Nama : Aurel Gracia
Nim : 22016014
Prodi : Pendidikan Bahasa dan Sastra Indonesia dan Daerah
Dosen pengampu : Dr.abdurahman,M.pd.
Sesi(08.50-12.20)
A. TEORI SASTRA
Kata teori sastra berasal dari dua kata, yaitu kata teori dan kata sastra.
Teori sastra ialah cabang ilmu sastra yang mempelajari tentang prinsip-prinsip, hukum, kategori, kriteria karya sastra yang membedakannya dengan yang bukan sastra. Secara umum yang dimaksud dengan teori adalah suatu sistem ilmiah atau pengetahuan sistematik yang menerapkan pola pengaturan hubungan antara gejala-gejala yang diamati. Teori berisi konsep/uraian tentang hukum-hukum umum suatu objek ilmu pengetahuan dari suatu titik pandang tertentu. Suatu teori dapat dideduksi secara logis dan dicek kebenarannya(diverifikasi) atau dibantah kesahihannya pada objek atau gejala-gejala yang diamati tersebut.
Karya sastra bukanlah karya yang ilmiah yang dapat dirunut kebenaran faktualnya sebagaimana merunut kebenaran berita surat kabar tentang peristiwa tertentu, atau merunut berita yang diceritakan seseorang tentang kejadian tertentu. Kebenaran pada karya sastra bukanlah kebenaran yang bersifat faktual tetapi kebenaran yang bersifat kemanusiaan. Sastra adalah deskripsi pengalaman kemanusiaan yang memiliki dimensi personal sekaligus dimensi sosial. Dalam sastra, pengalaman dan pengetahuan kemanusiaan itu secara fundamental mengandung gagasan estetis yang menimbulkan rasa indah, senang, dan menggugah hati. Dengan membaca karya sastra kita diperkenalkan kepada kekayaan-kekayaan batin yang memungkinkan kita mendapatkan insight, persepsi, dan refleksi diri sehingga kita dapat masuk ke dalam pengalaman nyata hidup kita. Teori sastra adalah ilmu yang mengungkapkan tentang sastra sebagai karya yang memuat pengalaman batin manusia.
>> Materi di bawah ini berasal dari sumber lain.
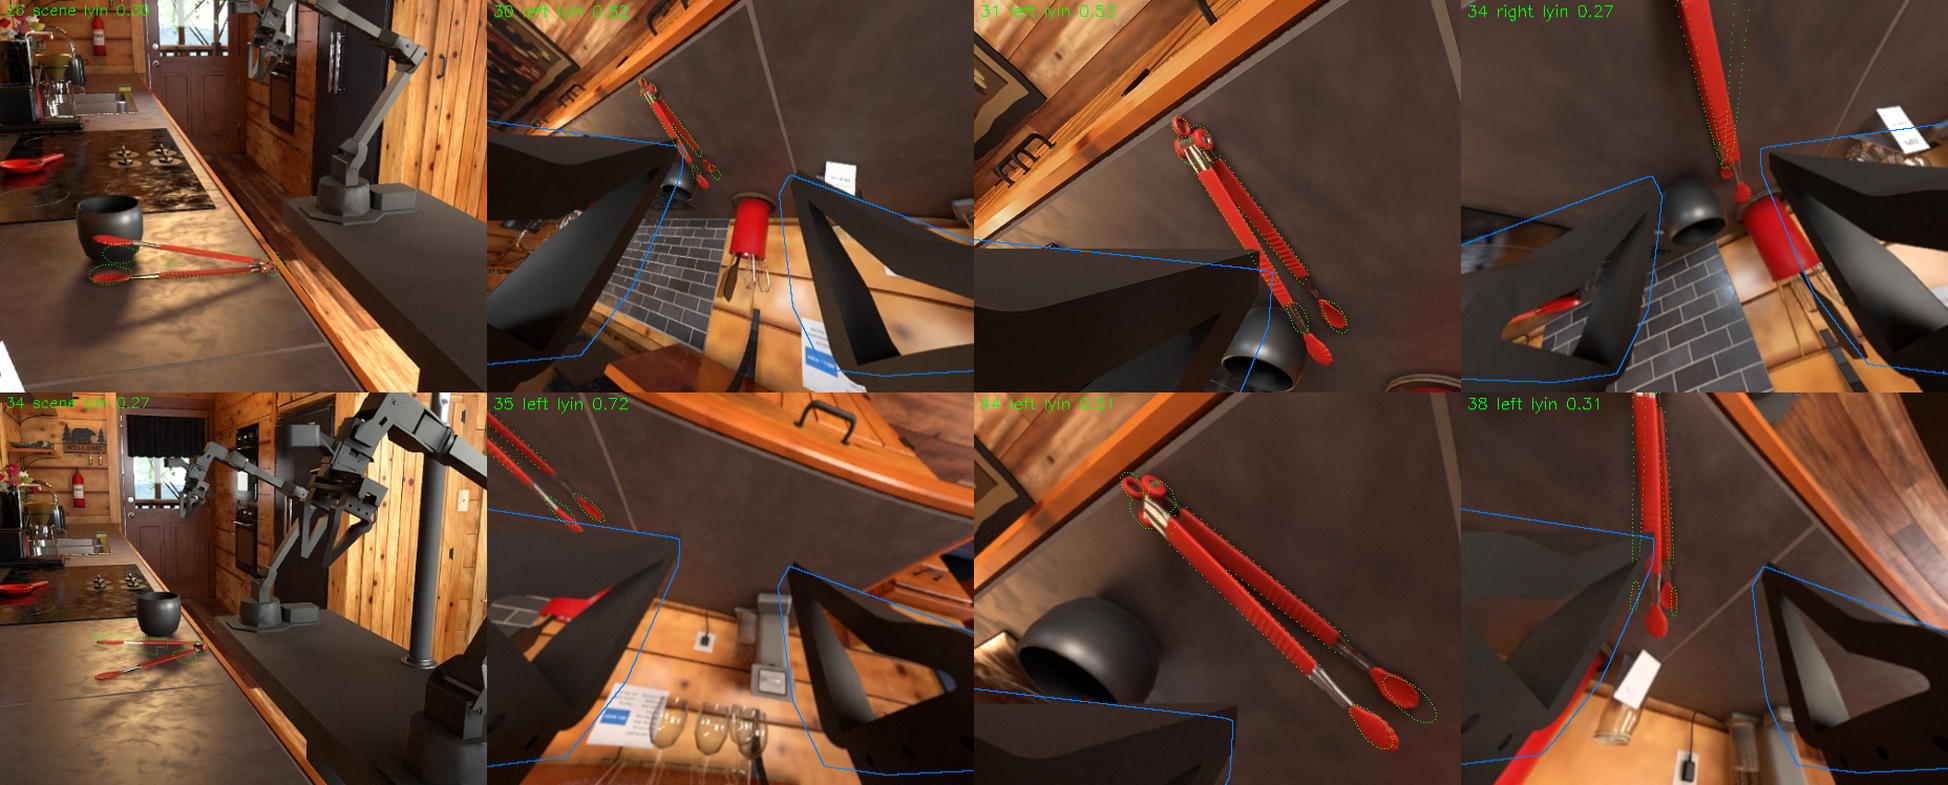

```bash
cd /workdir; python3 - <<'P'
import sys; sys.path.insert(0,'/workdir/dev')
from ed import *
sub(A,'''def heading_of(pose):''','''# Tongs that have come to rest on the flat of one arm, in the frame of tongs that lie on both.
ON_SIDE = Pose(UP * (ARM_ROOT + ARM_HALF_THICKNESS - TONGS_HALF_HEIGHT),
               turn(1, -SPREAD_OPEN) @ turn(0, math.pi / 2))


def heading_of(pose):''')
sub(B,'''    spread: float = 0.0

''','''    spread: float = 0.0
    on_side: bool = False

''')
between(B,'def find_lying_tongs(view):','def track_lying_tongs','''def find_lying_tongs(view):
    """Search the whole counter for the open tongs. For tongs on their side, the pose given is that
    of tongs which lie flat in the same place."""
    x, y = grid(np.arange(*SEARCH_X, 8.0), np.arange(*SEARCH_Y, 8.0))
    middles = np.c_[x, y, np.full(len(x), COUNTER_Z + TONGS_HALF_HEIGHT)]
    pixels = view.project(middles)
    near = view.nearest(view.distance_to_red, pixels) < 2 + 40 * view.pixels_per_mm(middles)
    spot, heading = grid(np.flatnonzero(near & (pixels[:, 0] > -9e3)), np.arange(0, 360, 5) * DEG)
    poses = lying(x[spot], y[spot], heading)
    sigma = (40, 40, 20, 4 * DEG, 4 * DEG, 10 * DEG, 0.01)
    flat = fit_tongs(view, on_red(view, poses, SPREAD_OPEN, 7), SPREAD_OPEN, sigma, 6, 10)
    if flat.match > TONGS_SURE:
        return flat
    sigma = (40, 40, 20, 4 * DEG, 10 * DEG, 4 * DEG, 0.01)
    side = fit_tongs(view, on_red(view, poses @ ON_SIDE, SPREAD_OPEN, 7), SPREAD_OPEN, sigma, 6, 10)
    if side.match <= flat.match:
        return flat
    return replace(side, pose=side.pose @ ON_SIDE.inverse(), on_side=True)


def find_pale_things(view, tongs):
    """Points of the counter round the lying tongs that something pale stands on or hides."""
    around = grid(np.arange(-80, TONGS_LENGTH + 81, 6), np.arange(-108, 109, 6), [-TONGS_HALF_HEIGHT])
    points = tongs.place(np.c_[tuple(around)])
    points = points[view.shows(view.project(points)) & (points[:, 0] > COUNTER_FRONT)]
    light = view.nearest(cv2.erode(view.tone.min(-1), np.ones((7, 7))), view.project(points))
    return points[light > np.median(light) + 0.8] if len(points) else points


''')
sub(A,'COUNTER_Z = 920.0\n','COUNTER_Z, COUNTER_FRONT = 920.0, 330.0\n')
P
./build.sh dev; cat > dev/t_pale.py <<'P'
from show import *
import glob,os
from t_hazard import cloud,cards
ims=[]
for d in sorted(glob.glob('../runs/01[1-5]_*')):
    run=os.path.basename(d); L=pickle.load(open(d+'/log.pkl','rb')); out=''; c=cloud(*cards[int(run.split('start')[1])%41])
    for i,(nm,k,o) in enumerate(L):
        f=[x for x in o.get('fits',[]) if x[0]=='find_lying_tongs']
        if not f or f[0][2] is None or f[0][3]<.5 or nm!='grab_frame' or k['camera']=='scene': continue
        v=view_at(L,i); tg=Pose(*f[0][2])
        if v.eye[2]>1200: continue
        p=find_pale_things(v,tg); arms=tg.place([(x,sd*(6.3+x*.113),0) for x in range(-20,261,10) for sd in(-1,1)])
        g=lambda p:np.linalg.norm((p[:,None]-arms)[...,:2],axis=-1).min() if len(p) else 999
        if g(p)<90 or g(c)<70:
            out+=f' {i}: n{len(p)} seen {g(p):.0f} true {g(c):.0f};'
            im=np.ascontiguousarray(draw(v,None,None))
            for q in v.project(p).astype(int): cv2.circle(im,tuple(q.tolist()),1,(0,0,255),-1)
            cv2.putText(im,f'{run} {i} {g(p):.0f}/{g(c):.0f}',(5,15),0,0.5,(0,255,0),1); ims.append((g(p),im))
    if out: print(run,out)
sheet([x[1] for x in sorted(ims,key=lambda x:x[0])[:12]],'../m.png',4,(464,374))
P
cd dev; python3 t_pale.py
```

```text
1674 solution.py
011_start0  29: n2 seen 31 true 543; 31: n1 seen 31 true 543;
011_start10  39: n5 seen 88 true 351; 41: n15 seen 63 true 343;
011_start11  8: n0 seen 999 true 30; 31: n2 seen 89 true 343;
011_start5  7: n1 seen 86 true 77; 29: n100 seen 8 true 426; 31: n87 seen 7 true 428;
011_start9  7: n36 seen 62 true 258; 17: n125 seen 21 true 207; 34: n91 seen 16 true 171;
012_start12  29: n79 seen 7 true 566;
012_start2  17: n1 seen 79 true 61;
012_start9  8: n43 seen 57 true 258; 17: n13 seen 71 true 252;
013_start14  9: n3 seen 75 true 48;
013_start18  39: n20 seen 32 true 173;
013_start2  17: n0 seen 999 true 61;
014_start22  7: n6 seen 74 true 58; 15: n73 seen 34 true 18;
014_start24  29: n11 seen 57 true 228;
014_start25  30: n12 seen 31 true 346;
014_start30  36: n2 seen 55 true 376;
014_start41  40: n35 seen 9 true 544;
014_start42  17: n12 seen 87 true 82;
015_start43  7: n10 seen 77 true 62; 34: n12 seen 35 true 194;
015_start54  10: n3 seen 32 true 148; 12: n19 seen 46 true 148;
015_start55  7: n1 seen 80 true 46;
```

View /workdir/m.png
Teori sastra sudah banyak ditulis orang. Masing-masing teori berkembang sesuai dengan sudut pandang yang berbeda. M.H. Abrams dalam bukunya The Mirror and The Lamp: Romantic Theory and The Critical Tradition mencoba membanding-bandingkan model-model teori sastra yang telah banyak ditulis, dan menyimpulkan bahwa teori-teori tersebut beraneka ragam, bahkan mengacaukan. Untuk mempelajari karya sastra, dia mencoba melihat situasi sastra dalam konteks keseluruhan, sebagai suatu keutuhan. Diagram yang dikemukakannya dalam melihat konteks sastra sebagai berikut.
Artist (pencipta) Audience (pembaca)
Dalam diagramnya yang memuat konteks situasi sastra tersebut sekaligus terlihat teori dan pendekatan yang dilakukan dalam meneliti karya sastra. Menurut Abrams, ada empat komponen utama yang sekaligus merupakan sudut pandang dalam mempelajari karya sastra. Keempat sudut pandang itu ialah sebagai berikut.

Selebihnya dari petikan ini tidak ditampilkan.